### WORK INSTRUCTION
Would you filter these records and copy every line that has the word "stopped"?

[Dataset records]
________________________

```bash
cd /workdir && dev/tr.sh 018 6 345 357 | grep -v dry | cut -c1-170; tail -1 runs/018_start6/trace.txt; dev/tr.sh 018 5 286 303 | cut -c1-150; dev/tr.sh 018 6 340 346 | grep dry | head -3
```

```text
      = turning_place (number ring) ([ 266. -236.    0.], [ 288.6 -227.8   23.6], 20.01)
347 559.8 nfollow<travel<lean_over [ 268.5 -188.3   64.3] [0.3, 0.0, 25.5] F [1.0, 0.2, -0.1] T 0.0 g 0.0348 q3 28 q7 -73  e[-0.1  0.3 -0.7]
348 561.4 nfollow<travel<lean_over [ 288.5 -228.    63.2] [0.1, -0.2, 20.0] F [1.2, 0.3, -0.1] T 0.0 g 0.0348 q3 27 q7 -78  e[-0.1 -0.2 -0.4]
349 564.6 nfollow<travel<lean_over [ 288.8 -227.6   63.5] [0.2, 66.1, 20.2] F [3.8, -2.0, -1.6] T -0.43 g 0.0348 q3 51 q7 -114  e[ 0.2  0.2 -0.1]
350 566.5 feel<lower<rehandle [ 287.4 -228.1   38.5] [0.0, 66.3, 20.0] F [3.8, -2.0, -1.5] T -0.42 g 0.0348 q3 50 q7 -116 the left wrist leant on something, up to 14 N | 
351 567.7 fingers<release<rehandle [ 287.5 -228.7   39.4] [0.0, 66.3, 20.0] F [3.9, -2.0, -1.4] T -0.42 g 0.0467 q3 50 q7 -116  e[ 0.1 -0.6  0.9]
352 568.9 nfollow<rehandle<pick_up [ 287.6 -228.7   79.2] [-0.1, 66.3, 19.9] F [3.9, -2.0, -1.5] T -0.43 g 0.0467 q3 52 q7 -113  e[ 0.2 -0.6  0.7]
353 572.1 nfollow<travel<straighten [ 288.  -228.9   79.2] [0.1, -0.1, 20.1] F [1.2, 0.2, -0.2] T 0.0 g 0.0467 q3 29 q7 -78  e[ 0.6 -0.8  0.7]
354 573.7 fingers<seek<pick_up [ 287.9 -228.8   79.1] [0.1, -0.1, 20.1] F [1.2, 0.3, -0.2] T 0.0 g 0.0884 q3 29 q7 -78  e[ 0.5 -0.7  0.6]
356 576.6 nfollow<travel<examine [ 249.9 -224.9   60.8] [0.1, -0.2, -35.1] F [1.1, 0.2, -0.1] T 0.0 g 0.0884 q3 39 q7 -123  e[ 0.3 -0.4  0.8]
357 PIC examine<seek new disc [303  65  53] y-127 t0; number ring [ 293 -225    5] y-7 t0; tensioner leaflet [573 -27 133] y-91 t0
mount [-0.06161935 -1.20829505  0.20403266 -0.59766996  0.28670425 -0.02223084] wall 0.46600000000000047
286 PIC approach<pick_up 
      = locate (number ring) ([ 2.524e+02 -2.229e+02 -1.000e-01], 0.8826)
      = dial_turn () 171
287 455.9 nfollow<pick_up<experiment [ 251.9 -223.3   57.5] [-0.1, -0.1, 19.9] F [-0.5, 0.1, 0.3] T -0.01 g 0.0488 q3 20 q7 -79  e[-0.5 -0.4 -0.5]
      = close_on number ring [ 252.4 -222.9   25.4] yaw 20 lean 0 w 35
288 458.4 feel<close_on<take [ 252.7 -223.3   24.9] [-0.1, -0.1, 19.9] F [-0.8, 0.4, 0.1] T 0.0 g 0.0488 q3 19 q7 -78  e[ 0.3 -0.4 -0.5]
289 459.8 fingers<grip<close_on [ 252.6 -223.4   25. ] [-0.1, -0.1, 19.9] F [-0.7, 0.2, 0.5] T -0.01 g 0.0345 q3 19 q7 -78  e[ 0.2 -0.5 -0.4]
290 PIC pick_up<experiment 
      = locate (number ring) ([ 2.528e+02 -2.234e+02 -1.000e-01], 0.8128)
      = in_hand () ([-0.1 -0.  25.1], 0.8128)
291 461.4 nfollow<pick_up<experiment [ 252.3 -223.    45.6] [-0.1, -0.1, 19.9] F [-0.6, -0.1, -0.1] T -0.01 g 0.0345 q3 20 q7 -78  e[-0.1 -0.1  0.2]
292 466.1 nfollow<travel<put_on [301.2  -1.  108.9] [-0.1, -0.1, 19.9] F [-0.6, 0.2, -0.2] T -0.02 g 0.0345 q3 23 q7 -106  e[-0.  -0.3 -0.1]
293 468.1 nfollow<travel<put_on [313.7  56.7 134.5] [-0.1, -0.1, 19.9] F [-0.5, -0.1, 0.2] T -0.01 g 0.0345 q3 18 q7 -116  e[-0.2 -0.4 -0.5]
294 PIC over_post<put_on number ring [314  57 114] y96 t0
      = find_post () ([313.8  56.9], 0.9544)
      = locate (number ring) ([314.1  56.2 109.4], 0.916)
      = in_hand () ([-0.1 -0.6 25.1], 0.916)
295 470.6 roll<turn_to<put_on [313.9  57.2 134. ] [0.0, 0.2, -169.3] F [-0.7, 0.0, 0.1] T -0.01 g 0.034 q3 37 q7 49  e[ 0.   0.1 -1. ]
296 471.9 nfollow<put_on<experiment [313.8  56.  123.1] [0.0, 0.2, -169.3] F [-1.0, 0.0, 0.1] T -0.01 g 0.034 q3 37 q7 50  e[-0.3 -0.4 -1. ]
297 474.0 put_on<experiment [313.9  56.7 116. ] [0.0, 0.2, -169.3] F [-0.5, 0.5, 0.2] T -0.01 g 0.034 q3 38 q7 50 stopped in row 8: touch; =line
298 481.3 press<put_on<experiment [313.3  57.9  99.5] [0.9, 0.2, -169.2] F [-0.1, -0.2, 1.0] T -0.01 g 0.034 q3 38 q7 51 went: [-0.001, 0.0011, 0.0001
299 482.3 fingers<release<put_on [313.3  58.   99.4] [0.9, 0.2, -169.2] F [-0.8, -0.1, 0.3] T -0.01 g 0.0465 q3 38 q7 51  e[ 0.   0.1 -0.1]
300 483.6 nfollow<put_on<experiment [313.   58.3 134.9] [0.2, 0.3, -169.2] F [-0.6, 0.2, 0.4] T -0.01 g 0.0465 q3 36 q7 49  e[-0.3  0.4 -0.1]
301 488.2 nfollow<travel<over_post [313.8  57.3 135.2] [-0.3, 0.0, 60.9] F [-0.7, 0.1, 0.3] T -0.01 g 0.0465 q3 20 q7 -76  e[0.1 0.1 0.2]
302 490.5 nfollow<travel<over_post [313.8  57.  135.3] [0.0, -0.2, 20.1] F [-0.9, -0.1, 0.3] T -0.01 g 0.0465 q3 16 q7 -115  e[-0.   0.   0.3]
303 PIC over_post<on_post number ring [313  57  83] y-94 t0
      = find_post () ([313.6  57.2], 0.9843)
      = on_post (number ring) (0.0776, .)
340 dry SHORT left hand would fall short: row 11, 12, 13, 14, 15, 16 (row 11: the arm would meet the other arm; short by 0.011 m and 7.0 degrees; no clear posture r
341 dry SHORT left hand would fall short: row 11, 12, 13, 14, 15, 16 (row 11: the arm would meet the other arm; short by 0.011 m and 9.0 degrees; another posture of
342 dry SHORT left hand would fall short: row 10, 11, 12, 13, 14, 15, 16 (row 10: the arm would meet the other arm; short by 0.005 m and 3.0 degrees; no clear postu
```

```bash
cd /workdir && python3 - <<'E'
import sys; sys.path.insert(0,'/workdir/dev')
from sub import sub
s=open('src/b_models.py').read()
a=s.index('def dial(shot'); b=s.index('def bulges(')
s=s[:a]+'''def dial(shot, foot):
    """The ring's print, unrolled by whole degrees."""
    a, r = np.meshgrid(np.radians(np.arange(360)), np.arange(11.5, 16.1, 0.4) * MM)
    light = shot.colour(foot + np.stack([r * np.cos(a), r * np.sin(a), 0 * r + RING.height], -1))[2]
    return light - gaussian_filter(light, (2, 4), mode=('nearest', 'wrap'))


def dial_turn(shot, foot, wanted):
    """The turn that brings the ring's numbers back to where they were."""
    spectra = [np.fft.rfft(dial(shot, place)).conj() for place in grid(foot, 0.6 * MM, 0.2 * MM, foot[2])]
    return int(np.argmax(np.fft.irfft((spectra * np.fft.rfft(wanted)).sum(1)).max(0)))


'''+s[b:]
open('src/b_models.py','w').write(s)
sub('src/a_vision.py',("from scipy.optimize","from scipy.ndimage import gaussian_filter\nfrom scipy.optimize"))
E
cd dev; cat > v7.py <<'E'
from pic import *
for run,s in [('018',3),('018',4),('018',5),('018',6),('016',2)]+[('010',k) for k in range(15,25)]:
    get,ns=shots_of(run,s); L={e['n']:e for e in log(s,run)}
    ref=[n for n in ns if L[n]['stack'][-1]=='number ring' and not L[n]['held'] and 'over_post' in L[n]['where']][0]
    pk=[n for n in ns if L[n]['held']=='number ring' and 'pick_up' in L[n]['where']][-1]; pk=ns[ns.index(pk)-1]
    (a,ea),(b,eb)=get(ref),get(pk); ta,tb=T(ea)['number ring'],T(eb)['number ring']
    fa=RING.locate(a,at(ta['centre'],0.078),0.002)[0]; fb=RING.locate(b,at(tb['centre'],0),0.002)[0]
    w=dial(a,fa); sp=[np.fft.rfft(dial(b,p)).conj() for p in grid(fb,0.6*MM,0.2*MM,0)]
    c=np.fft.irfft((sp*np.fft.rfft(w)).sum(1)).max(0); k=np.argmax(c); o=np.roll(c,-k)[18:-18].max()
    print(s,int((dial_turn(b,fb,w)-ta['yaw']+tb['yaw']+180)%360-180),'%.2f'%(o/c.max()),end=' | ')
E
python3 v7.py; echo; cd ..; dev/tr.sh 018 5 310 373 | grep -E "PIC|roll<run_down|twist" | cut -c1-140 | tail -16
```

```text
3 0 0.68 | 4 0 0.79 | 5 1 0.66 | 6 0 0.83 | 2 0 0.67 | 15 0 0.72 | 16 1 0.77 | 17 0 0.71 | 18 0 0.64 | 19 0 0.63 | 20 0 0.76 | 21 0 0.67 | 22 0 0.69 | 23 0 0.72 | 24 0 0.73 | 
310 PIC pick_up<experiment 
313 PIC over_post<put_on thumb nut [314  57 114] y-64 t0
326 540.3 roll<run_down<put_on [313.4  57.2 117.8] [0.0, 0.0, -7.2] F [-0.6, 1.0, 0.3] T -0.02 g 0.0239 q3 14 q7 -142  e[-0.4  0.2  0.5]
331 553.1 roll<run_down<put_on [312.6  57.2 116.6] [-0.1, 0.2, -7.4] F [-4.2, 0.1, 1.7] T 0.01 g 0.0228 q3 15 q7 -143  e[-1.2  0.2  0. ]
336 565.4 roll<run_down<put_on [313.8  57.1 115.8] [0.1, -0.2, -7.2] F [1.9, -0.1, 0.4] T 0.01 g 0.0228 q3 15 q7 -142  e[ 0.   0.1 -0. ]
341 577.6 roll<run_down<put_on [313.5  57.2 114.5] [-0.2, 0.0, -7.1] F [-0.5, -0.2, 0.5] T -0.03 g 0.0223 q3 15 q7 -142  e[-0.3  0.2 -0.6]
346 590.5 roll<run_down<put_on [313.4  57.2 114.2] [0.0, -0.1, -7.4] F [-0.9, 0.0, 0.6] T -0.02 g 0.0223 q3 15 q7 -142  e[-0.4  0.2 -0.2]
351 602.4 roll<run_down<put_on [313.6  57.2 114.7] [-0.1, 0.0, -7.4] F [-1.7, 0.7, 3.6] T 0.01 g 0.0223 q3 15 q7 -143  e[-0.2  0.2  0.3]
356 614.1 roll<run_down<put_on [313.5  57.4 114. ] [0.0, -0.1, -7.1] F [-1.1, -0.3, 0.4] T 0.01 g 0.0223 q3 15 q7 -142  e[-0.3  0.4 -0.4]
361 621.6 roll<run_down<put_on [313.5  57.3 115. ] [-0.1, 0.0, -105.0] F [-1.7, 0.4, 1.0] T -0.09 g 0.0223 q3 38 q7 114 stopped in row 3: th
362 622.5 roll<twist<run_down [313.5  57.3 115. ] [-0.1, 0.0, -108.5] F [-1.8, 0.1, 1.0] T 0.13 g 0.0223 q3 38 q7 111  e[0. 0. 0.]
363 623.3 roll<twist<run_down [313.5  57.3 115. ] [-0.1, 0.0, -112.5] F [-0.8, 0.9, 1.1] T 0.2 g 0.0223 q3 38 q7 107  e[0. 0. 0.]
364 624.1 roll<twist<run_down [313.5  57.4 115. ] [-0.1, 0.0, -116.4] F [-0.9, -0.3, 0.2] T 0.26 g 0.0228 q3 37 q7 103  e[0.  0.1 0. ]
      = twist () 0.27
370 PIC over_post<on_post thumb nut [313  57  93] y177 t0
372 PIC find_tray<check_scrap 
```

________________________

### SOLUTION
297 474.0 put_on<experiment [313.9  56.7 116. ] [0.0, 0.2, -169.3] F [-0.5, 0.5, 0.2] T -0.01 g 0.034 q3 38 q7 50 stopped in row 8: touch; =line
361 621.6 roll<run_down<put_on [313.5  57.3 115. ] [-0.1, 0.0, -105.0] F [-1.7, 0.4, 1.0] T -0.09 g 0.0223 q3 38 q7 114 stopped in row 3: th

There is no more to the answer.